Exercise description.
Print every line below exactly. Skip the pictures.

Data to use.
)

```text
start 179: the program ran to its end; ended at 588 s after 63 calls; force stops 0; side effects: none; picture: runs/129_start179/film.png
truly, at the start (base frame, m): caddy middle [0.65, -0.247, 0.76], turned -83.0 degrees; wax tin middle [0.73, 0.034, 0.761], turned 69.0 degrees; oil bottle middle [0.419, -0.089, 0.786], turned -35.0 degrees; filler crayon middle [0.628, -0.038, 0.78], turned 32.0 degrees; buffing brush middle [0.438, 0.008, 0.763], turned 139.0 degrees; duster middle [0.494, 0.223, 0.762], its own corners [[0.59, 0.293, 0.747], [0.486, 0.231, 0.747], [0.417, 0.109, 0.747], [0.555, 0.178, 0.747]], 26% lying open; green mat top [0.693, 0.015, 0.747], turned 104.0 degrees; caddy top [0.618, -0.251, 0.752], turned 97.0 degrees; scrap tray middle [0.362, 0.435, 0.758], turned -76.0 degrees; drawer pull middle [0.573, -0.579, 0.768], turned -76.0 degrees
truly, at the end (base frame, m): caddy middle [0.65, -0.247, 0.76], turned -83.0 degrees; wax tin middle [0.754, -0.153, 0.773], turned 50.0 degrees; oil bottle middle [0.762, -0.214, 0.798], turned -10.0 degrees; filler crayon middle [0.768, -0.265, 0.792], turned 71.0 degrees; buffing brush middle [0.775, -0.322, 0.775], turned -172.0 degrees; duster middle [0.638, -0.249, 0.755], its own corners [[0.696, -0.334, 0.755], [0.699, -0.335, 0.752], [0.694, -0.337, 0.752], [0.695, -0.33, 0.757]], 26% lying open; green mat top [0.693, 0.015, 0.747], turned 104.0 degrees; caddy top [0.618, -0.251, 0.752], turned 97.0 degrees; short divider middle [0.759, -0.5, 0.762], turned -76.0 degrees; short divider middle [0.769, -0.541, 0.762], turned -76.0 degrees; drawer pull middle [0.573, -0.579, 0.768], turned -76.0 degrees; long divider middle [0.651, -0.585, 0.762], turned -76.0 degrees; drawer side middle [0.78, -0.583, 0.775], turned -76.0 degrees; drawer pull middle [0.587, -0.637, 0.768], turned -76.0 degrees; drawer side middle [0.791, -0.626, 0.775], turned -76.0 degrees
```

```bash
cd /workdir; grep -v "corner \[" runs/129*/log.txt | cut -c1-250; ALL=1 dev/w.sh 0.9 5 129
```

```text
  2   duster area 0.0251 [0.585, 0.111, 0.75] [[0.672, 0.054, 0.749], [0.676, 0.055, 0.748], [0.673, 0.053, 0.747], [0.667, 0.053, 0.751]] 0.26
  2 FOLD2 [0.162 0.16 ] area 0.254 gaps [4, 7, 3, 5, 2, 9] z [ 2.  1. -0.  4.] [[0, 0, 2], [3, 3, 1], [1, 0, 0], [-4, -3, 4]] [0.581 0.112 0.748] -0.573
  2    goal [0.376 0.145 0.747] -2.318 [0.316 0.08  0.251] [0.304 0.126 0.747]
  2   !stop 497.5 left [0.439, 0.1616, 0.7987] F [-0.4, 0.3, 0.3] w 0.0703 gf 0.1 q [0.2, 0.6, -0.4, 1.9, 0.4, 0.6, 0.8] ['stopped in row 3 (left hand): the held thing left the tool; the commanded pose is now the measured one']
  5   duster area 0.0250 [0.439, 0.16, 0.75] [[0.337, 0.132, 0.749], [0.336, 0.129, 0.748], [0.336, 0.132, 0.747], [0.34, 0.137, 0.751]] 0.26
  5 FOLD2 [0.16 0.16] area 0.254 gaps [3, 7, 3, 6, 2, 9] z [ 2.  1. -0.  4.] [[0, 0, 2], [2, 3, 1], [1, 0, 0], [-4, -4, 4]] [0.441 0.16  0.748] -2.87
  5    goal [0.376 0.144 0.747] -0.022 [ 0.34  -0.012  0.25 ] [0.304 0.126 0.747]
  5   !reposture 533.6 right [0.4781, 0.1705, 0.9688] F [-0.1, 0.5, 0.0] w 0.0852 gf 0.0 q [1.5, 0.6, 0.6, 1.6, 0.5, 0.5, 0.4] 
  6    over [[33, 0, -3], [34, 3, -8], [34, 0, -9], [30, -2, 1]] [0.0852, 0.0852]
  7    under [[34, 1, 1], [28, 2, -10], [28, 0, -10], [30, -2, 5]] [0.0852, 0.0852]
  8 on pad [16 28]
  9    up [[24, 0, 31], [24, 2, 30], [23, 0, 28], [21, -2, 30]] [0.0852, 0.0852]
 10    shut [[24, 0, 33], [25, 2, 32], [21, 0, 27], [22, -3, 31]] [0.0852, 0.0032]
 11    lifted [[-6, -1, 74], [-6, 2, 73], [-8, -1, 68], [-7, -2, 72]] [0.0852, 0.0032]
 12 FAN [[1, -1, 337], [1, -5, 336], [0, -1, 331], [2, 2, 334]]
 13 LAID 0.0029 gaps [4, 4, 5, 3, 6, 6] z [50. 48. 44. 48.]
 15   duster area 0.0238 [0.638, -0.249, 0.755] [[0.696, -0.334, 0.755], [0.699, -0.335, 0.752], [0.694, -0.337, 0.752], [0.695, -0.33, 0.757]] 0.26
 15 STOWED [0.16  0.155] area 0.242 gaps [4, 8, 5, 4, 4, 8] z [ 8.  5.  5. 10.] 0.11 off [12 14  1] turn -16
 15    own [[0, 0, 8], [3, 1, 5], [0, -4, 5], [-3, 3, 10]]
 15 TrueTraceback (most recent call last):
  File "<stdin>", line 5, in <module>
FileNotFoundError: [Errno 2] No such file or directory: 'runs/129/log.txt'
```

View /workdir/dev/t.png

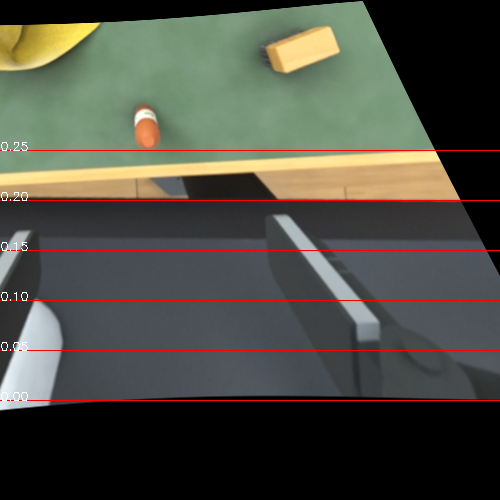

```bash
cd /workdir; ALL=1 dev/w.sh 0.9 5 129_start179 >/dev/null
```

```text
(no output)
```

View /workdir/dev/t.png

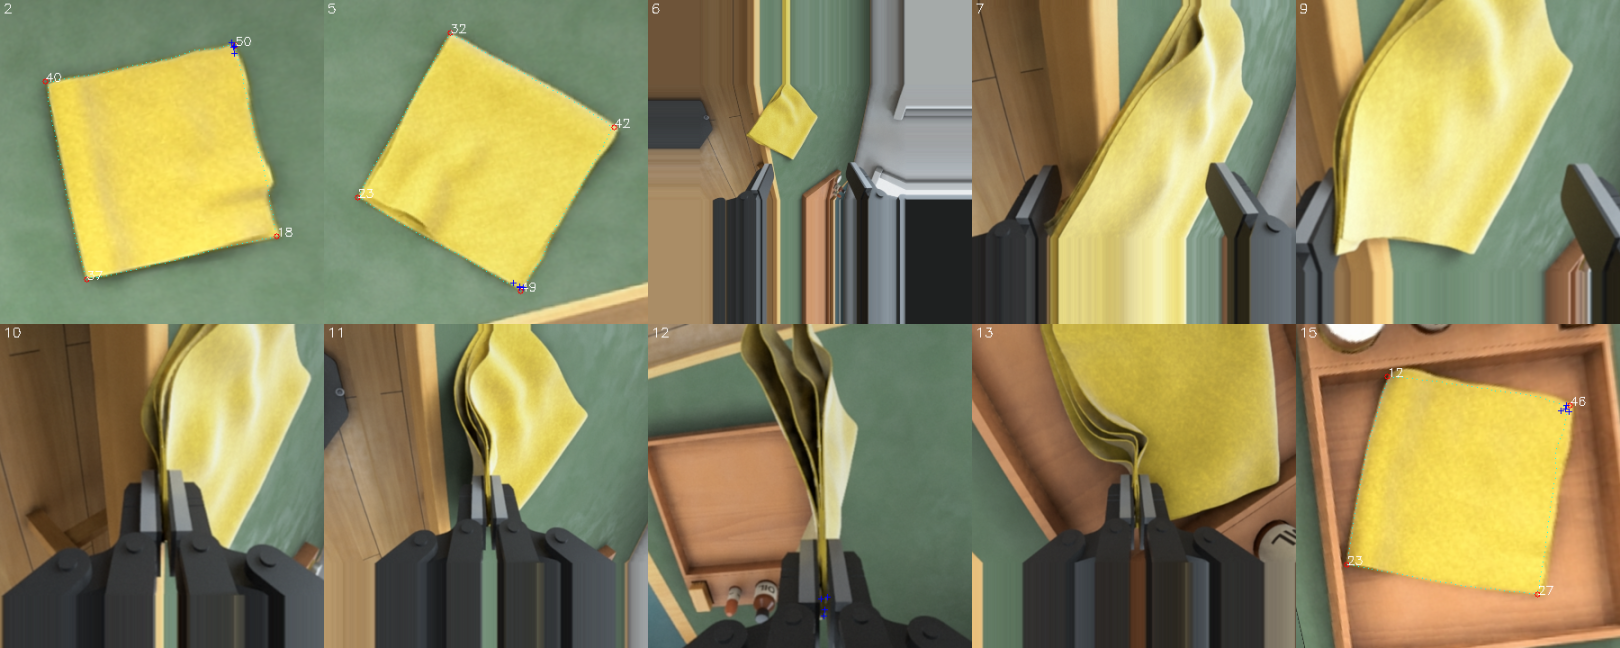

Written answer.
)

```text
start 179: the program ran to its end; ended at 588 s after 63 calls; force stops 0; side effects: none; picture: runs/129_start179/film.png
truly, at the start (base frame, m): caddy middle [0.65, -0.247, 0.76], turned -83.0 degrees; wax tin middle [0.73, 0.034, 0.761], turned 69.0 degrees; oil bottle middle [0.419, -0.089, 0.786], turned -35.0 degrees; filler crayon middle [0.628, -0.038, 0.78], turned 32.0 degrees; buffing brush middle [0.438, 0.008, 0.763], turned 139.0 degrees; duster middle [0.494, 0.223, 0.762], its own corners [[0.59, 0.293, 0.747], [0.486, 0.231, 0.747], [0.417, 0.109, 0.747], [0.555, 0.178, 0.747]], 26% lying open; green mat top [0.693, 0.015, 0.747], turned 104.0 degrees; caddy top [0.618, -0.251, 0.752], turned 97.0 degrees; scrap tray middle [0.362, 0.435, 0.758], turned -76.0 degrees; drawer pull middle [0.573, -0.579, 0.768], turned -76.0 degrees
truly, at the end (base frame, m): caddy middle [0.65, -0.247, 0.76], turned -83.0 degrees; wax tin middle [0.754, -0.153, 0.773], turned 50.0 degrees; oil bottle middle [0.762, -0.214, 0.798], turned -10.0 degrees; filler crayon middle [0.768, -0.265, 0.792], turned 71.0 degrees; buffing brush middle [0.775, -0.322, 0.775], turned -172.0 degrees; duster middle [0.638, -0.249, 0.755], its own corners [[0.696, -0.334, 0.755], [0.699, -0.335, 0.752], [0.694, -0.337, 0.752], [0.695, -0.33, 0.757]], 26% lying open; green mat top [0.693, 0.015, 0.747], turned 104.0 degrees; caddy top [0.618, -0.251, 0.752], turned 97.0 degrees; short divider middle [0.759, -0.5, 0.762], turned -76.0 degrees; short divider middle [0.769, -0.541, 0.762], turned -76.0 degrees; drawer pull middle [0.573, -0.579, 0.768], turned -76.0 degrees; long divider middle [0.651, -0.585, 0.762], turned -76.0 degrees; drawer side middle [0.78, -0.583, 0.775], turned -76.0 degrees; drawer pull middle [0.587, -0.637, 0.768], turned -76.0 degrees; drawer side middle [0.791, -0.626, 0.775], turned -76.0 degrees
```

```bash
cd /workdir; grep -v "corner \[" runs/129*/log.txt | cut -c1-250; ALL=1 dev/w.sh 0.9 5 129
```

```text
  2   duster area 0.0251 [0.585, 0.111, 0.75] [[0.672, 0.054, 0.749], [0.676, 0.055, 0.748], [0.673, 0.053, 0.747], [0.667, 0.053, 0.751]] 0.26
  2 FOLD2 [0.162 0.16 ] area 0.254 gaps [4, 7, 3, 5, 2, 9] z [ 2.  1. -0.  4.] [[0, 0, 2], [3, 3, 1], [1, 0, 0], [-4, -3, 4]] [0.581 0.112 0.748] -0.573
  2    goal [0.376 0.145 0.747] -2.318 [0.316 0.08  0.251] [0.304 0.126 0.747]
  2   !stop 497.5 left [0.439, 0.1616, 0.7987] F [-0.4, 0.3, 0.3] w 0.0703 gf 0.1 q [0.2, 0.6, -0.4, 1.9, 0.4, 0.6, 0.8] ['stopped in row 3 (left hand): the held thing left the tool; the commanded pose is now the measured one']
  5   duster area 0.0250 [0.439, 0.16, 0.75] [[0.337, 0.132, 0.749], [0.336, 0.129, 0.748], [0.336, 0.132, 0.747], [0.34, 0.137, 0.751]] 0.26
  5 FOLD2 [0.16 0.16] area 0.254 gaps [3, 7, 3, 6, 2, 9] z [ 2.  1. -0.  4.] [[0, 0, 2], [2, 3, 1], [1, 0, 0], [-4, -4, 4]] [0.441 0.16  0.748] -2.87
  5    goal [0.376 0.144 0.747] -0.022 [ 0.34  -0.012  0.25 ] [0.304 0.126 0.747]
  5   !reposture 533.6 right [0.4781, 0.1705, 0.9688] F [-0.1, 0.5, 0.0] w 0.0852 gf 0.0 q [1.5, 0.6, 0.6, 1.6, 0.5, 0.5, 0.4] 
  6    over [[33, 0, -3], [34, 3, -8], [34, 0, -9], [30, -2, 1]] [0.0852, 0.0852]
  7    under [[34, 1, 1], [28, 2, -10], [28, 0, -10], [30, -2, 5]] [0.0852, 0.0852]
  8 on pad [16 28]
  9    up [[24, 0, 31], [24, 2, 30], [23, 0, 28], [21, -2, 30]] [0.0852, 0.0852]
 10    shut [[24, 0, 33], [25, 2, 32], [21, 0, 27], [22, -3, 31]] [0.0852, 0.0032]
 11    lifted [[-6, -1, 74], [-6, 2, 73], [-8, -1, 68], [-7, -2, 72]] [0.0852, 0.0032]
 12 FAN [[1, -1, 337], [1, -5, 336], [0, -1, 331], [2, 2, 334]]
 13 LAID 0.0029 gaps [4, 4, 5, 3, 6, 6] z [50. 48. 44. 48.]
 15   duster area 0.0238 [0.638, -0.249, 0.755] [[0.696, -0.334, 0.755], [0.699, -0.335, 0.752], [0.694, -0.337, 0.752], [0.695, -0.33, 0.757]] 0.26
 15 STOWED [0.16  0.155] area 0.242 gaps [4, 8, 5, 4, 4, 8] z [ 8.  5.  5. 10.] 0.11 off [12 14  1] turn -16
 15    own [[0, 0, 8], [3, 1, 5], [0, -4, 5], [-3, 3, 10]]
 15 TrueTraceback (most recent call last):
  File "<stdin>", line 5, in <module>
FileNotFoundError: [Errno 2] No such file or directory: 'runs/129/log.txt'
```

View /workdir/dev/t.png


```bash
cd /workdir; ALL=1 dev/w.sh 0.9 5 129_start179 >/dev/null
```

```text
(no output)
```

View /workdir/dev/t.png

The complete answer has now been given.